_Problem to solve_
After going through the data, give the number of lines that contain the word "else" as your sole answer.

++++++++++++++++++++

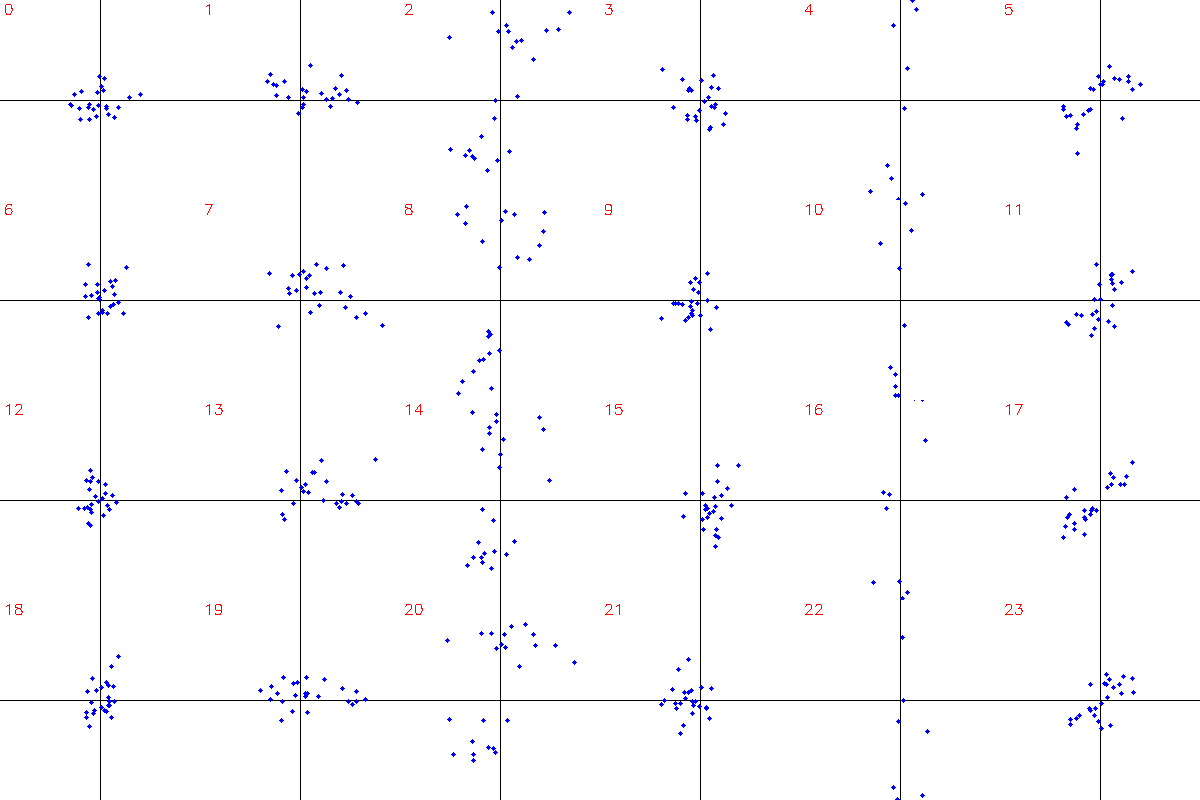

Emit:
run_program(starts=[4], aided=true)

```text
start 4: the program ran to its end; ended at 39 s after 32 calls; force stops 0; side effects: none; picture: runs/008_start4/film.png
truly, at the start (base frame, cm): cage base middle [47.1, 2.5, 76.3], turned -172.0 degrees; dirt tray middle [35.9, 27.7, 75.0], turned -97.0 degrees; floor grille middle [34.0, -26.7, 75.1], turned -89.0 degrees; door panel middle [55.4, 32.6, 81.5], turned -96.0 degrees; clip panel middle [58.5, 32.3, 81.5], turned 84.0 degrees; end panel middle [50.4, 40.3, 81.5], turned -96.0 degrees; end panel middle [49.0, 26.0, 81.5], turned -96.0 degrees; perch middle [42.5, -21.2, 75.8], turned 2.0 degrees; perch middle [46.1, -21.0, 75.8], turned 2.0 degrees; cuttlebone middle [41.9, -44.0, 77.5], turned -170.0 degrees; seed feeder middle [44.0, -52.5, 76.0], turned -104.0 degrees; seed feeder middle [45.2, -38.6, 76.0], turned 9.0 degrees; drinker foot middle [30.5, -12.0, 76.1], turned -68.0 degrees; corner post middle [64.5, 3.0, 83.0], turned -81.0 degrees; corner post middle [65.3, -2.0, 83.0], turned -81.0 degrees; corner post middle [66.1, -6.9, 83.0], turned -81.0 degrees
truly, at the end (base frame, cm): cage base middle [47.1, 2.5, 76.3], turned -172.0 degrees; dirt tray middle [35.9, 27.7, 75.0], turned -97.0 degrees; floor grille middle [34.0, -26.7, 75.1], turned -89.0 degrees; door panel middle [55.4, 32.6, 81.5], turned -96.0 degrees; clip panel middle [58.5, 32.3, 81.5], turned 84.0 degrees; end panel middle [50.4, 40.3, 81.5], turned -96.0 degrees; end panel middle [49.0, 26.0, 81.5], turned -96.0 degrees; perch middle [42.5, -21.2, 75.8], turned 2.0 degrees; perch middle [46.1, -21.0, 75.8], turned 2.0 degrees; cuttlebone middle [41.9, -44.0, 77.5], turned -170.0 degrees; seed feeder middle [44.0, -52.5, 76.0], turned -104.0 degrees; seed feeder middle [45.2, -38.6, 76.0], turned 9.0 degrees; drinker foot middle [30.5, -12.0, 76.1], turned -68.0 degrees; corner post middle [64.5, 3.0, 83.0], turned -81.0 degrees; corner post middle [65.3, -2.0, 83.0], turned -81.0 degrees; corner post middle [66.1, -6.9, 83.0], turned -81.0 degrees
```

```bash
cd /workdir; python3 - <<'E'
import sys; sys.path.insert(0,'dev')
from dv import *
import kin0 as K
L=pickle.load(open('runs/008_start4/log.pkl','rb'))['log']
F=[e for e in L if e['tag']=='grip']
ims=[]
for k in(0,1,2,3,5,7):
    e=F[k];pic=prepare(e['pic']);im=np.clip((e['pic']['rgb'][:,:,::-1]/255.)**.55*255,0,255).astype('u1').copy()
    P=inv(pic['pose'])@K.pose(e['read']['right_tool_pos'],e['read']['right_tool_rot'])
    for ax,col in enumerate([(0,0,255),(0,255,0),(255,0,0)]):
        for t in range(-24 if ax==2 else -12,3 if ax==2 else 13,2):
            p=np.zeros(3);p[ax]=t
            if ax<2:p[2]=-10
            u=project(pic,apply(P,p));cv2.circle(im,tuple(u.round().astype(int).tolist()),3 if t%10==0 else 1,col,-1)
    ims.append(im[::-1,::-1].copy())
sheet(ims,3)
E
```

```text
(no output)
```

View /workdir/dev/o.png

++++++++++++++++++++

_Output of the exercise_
2